Голос ему изменил. Какое-то время царило молчание. Незнакомец пытался успокоиться, а Данька – переварить услышанное. Пища для ума оказалась настолько скоромной, что бедолагу аж замутило.
– Простите, сударь, – наконец-то справился с собой его собеседник. – Вы так юны, неопытны, невинны, а я, не подумав, вылил на вашу голову ушат тех же помоев, в которых принужден был купаться сам. Простите великодушно! Тем паче что все эти унижения, все страдания мои телесные, даже боль от раны, конечно, ничто в сравнении с муками душевными. Не было ночи, чтобы не являлись ко мне призраки людей, погибших по моей вине… О нет, я не душегуб какой-нибудь, руки мои если и обагрены кровью, то отнюдь не по локоть, а так, слегка забрызганы, и то, можете мне поверить, лишь ad majorem Dei gloriam… я хочу сказать, для вящей славы Божией, как выражаются богословы, то есть в благих целях. Те несчастные, о которых я упомянул, были моими слугами. Нас хотели убить всех, я спасся поистине чудом. А те, кто верил мне, кто служил мне беззаветно и преданно, погибли, и, получилось, я стал виновником их гибели. Но все же они знали, сколь рискованна и опасна наша стезя, они всегда готовы были отдать свои жизни ради… ради нашего дела. А те двое несчастных, муж и жена, которых безжалостно прирезали у меня на глазах только потому, что надеялись поживиться их добром? Нас и их убивали, чтобы ограбить, гнусно обобрать мертвые тела… Что с вами? – насторожился незнакомец, ощутив, что Данька вдруг вздрогнул всем телом, а потом замер, чудилось, и дышать перестал. – Что с вами, молодой сеньор? – Он умолк, а потом проговорил растерянно, пугаясь своей догадки: – Может ли статься… Господи, я только сейчас осознал, только сейчас свел воедино… да нет, нет… или?.. Неужели те супруги были вашими родителями?!
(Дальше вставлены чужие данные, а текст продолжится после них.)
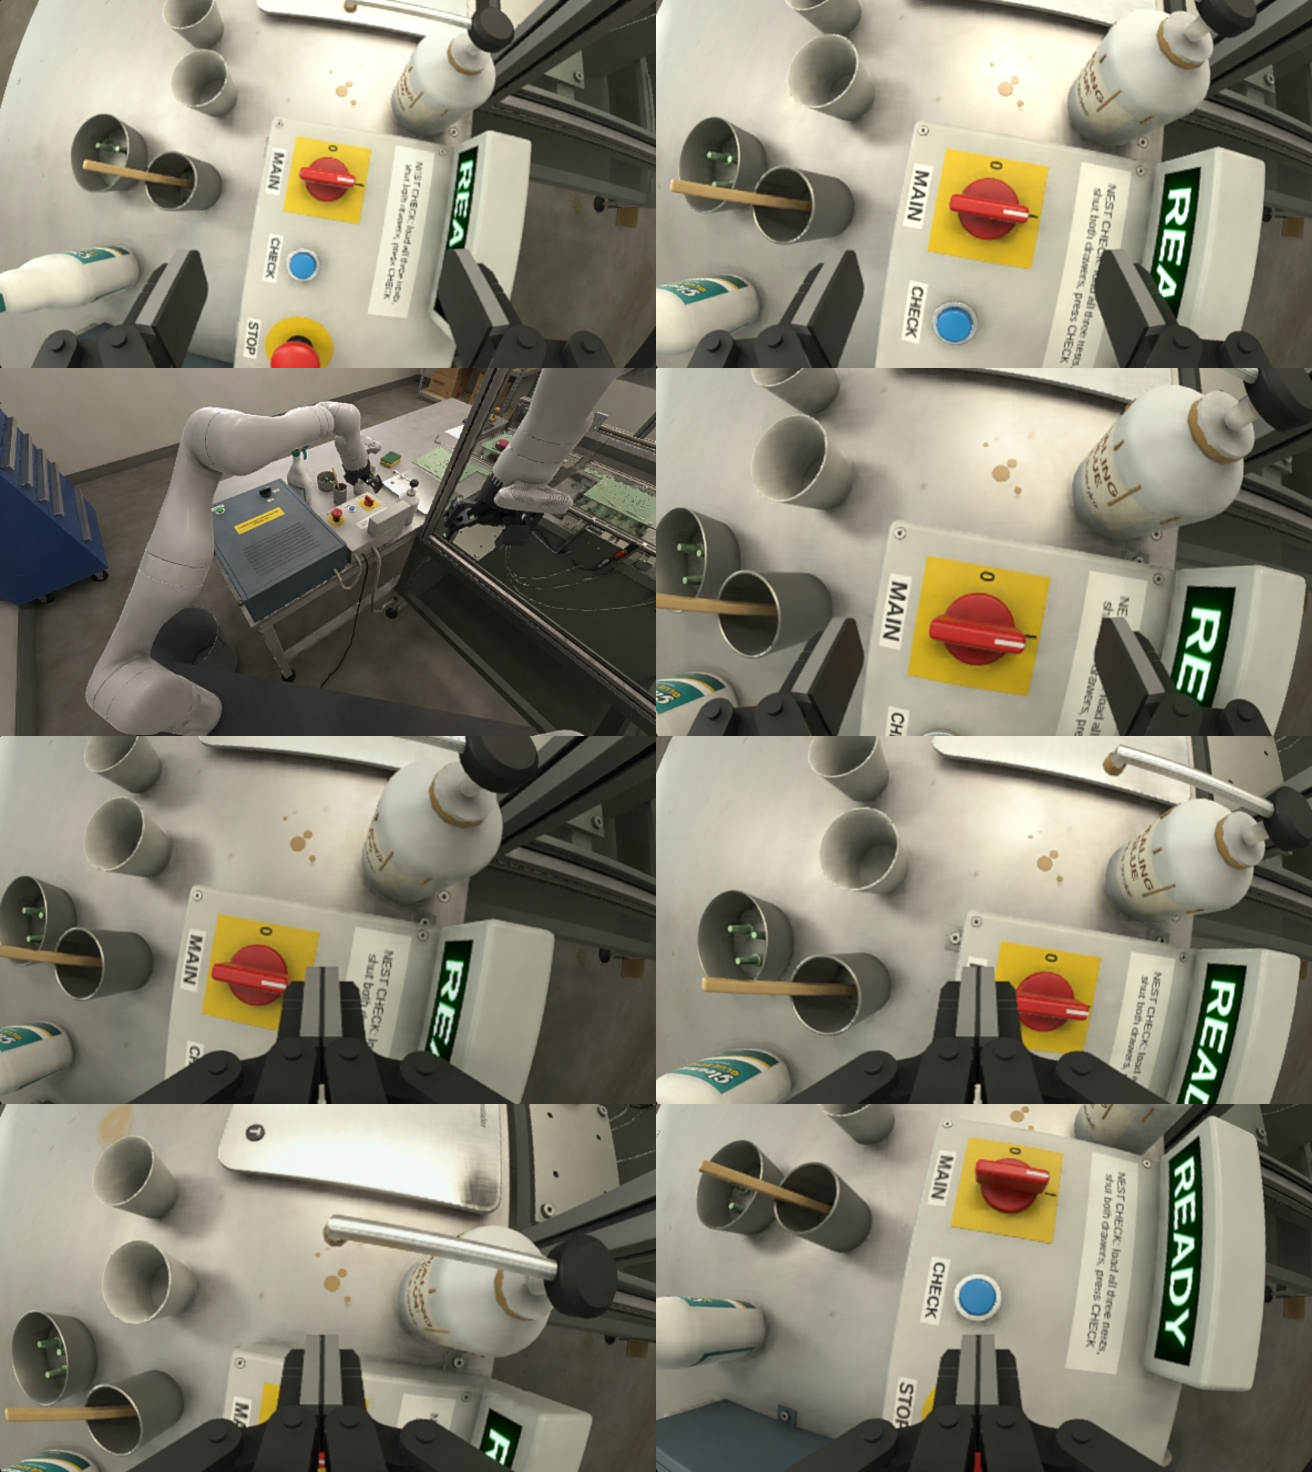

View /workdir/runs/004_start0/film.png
Незнакомец смотрел на Даньку испуганно, ожидая нового взрыва горя, нового всплеска рыданий, однако тот сидел понуро, слишком обессиленный страшными открытиями.
– Да, – выдавил он наконец. – Наверное, это были они. У матушки глаза голубые…
– Бирюзовые, – вздохнул незнакомец. – Редкостной голубизны. А у ее супруга был шрам на щеке.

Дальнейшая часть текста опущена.